I called Planned Parenthood. They had no openings with a doctor, so they gave me an 800 number that had an automated voice message instruct me to enter my zip code; then they gave me another number to call. I called that number and left a message and a woman called me back. She called the hospital for me and they told me to come in to the emergency room at 4pm (5 hours later) for a SART (Sexual Assault Response Team) exam. So I came in then. I waited in a hospital room for over an hour, close to two, and then it started. They took blood to test for drugs, they preformed an exam to look for tearing (they found none), took swabs to test for semen and latex, and they gave me almost every drug available to prevent or treat almost any known treatable or preventable STI and pregnancy. They didn’t warn me of it, but for a week following this all these drugs left me nearly bedridden as my body struggled to process them.

Then they asked me if I also wanted preventative antiviral medication—drugs to prevent transmission of HIV. The catch? The drugs are very toxic, difficult to be on, and I would be on them for a month. I told them I would take them if they found any evidence of drugs in my blood or latex or semen inside of me.

The other catch? They now told me they would not release that information to me unless I pressed charged against someone.

Now it was about 8pm on a Friday night in a small town where there would at this time be no other doctors available for an exam. I had no desire to press charges—I did not know what happened, I did not know who was with me the night before, and I did not want the state or police involved in my life. So here I was, poked, prodded, examined; all the answers I wanted were in one test tube and on three swabs packed away in a cardboard box sealed with a red sticker that read “EVIDENCE” and I could not access them. They were property of the state.

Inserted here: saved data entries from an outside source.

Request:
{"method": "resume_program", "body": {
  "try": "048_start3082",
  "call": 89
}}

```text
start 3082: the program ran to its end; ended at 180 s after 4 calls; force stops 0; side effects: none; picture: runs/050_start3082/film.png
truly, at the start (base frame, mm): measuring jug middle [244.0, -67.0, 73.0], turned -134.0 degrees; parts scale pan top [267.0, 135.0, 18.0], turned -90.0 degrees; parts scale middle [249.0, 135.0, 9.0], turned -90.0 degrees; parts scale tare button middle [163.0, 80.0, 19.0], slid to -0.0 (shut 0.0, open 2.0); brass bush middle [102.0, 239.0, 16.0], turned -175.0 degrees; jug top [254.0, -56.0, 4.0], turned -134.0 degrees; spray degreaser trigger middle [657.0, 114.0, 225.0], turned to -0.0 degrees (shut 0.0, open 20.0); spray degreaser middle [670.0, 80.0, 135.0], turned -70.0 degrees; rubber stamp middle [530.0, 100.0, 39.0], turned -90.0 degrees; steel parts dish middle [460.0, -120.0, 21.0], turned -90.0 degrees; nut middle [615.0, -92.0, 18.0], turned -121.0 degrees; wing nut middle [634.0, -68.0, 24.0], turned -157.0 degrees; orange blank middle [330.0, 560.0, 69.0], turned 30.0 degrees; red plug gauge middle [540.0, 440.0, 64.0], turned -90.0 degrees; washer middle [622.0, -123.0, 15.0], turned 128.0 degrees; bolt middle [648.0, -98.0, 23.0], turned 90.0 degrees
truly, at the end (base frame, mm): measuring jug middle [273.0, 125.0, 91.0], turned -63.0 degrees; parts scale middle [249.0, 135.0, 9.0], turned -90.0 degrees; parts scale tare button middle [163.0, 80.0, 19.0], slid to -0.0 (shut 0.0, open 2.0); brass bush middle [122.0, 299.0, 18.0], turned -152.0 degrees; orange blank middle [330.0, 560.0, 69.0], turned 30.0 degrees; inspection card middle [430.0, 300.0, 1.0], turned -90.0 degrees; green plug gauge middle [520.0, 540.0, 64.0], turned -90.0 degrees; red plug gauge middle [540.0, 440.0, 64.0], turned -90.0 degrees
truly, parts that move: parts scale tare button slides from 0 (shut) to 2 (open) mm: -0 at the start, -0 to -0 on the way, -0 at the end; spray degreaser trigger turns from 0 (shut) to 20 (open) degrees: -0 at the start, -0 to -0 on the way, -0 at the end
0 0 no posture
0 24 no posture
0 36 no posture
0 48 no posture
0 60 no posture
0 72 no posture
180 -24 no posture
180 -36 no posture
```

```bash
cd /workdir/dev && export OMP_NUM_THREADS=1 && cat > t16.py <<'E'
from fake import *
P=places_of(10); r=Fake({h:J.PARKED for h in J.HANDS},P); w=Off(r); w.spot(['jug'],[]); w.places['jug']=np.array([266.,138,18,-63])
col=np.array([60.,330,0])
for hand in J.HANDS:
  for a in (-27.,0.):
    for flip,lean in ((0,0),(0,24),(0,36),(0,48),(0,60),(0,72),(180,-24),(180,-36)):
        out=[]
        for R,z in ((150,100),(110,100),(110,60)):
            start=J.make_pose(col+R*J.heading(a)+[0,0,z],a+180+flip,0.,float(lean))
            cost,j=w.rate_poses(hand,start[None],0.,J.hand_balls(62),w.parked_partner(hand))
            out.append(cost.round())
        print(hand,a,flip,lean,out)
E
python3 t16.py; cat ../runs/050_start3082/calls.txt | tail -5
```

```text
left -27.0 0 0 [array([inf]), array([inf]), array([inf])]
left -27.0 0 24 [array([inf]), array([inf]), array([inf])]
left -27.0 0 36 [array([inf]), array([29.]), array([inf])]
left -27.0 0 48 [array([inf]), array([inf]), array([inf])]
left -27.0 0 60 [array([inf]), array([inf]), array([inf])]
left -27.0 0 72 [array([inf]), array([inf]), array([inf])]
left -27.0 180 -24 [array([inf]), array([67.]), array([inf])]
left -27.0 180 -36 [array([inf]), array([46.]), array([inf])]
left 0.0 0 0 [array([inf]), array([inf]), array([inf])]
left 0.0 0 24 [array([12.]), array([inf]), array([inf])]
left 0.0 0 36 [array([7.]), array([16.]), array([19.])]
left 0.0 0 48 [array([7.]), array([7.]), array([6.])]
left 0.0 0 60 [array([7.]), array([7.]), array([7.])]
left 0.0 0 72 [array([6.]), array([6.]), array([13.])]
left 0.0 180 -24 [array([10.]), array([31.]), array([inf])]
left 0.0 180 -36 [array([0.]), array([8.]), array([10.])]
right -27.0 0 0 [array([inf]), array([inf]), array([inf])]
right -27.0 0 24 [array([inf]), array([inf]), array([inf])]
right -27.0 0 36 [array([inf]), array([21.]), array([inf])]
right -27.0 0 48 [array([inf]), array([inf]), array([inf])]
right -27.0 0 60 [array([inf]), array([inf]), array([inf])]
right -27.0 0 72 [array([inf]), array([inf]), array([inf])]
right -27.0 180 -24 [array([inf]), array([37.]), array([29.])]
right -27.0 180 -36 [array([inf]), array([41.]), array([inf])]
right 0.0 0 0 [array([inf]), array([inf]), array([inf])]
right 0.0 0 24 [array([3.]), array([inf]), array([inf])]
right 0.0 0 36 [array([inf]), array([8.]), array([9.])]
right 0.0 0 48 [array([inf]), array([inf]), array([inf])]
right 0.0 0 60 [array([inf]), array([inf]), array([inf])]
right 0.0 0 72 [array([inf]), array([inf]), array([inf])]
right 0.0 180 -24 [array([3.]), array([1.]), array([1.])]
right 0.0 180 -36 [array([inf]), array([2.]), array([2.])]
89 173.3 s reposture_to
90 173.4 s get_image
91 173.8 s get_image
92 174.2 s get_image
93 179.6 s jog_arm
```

I decided to take the preventative antiviral medication. I continued to stay on it even after I found the man who confirmed we did not “have sex” and he did not have HIV because, as the infectious disease specialist stressed, I could not actually know what happened, date rape is a very big problem in this community, and HIV does not always show up on tests in the first three months of infection. Plus, this guy could not be that great if he knew I could not stand without his assistance and he still tried to hook up with me—how could I really trust his story? I also decided to take them because every time I tried to stop taking them I got something amounting to an anxiety attack. I would obsessively research HIV and crumble into a dysfunctional mess leading up to the time I had to take the medicine and an even more dysfunctional mess if I did not take them on time. The four weeks before my new job started, when I should have been preparing to teach three classes I had never taught before, editing the journal that needed to go out the door, unpacking my apartment, I was sick. I could not get out of bed easily but I could not sleep well either. The few clear hours a day I had were spent researching issues relating to risk of STI transmission, visiting a therapist and dragging myself to meetings at work. I had reduced control of my body and appetite—I had to force myself to eat meals so I could take the medicine, struggle not to throw up the pills after I took them, and I shit myself twice.

embodying sexism.

A story that begins the way mine does could have been much worse in many ways. And the fact that I am left with a feeling that I am somehow lucky just because this bad situation was not worse, that I somehow feel that this is “not that bad”, is a testament to the problem of sexism and violence toward women in our society. To embody something is to become the physical manifestation of something, to make a concept corporeal. And in the way women come to hate ourselves, blame ourselves, and accuse ourselves when things like this happen, we embody sexism and patriarchy.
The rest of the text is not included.